A 25th Infantry Division soldier demonstrates reloading a High Mobility Artillery Rocket System, or HIMARS, launcher at Schofield Barracks, Hawaii, on Nov. 13, 2025. (Wyatt Olson/Stars and Stripes)

SCHOFIELD BARRACKS, Hawaii — The 25th Infantry Division’s large-scale training now taking place across Hawaii is a glimpse of the future of Army warfare.

The scope and the scale of the unmanned aerial systems being operated at this year’s Joint Pacific Multinational Readiness Center combat training, ending Monday, is unprecedented, Maj. Gen. James Bartholomees, the division commander, told reporters Thursday during a media roundtable at his headquarters on Schofield Barracks. He was joined by Command Sgt. Maj. Shaun Curry.

“We have over 500 drones that are flying out there in airspace that we coordinate with the [Federal Aviation Administration] in order to safely fly and contest,” he said. “So you essentially have drone-on-drone fights that are occurring, which is, we think, the reality of the future of warfare.”

Curry said that the soldiers on the field are preparing for that future.

“We’re trying to train our teams to make contact with electronics or robots first,” he said. “The soldier is a precious commodity, and so in order to protect them or give them more protection on the battlefield, we want to detect the enemy earlier.
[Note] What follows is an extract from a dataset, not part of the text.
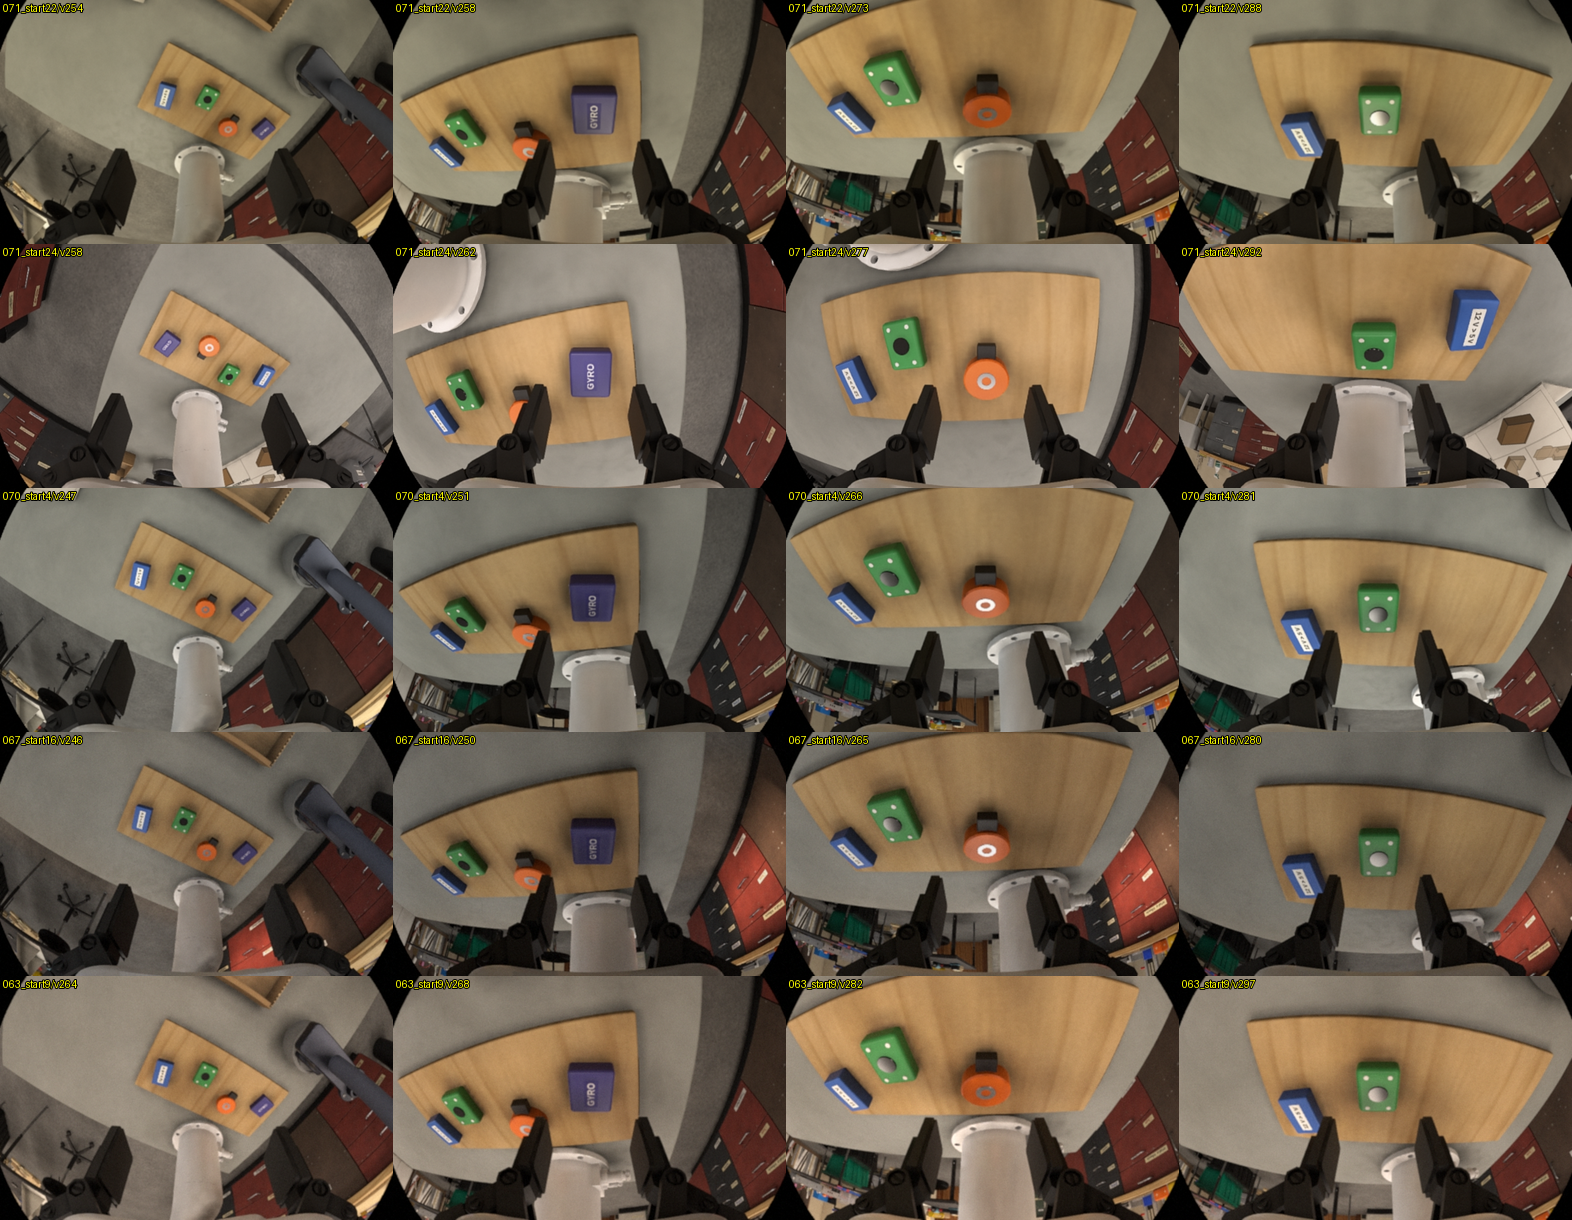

We want to attack and defeat the enemy earlier, so that when it comes time for the human-to-human contact, we’re on level playing fields.”

Two Army officers in camouflage uniforms sit next to each other at a conference table.

Maj. Gen. James Bartholomees, commander of the 25th Infantry Division, left, speaks to reporters alongside Command Sgt. Maj. Shaun Curry at Schofield Barracks, Hawaii, on Nov. 13, 2025. (Wyatt Olson/Stars and Stripes)

The Joint Pacific Multinational Readiness Center, or JPMRC, employs high-tech monitors to give real-time feedback to soldiers on the ground, providing realistic combat training of the kind soldiers get at the Joint Readiness Training Center at Fort Polk, La., the National Training Center at Fort Irwin, Calif., or a center in Germany.

JPMRC also operates a combat training center in Alaska, along with a deployable version that has been taken to the Philippines and Indonesia.

The center allows soldiers in Hawaii to train in the kind of tropical, mountainous terrain and far-flung archipelagoes found in the Pacific.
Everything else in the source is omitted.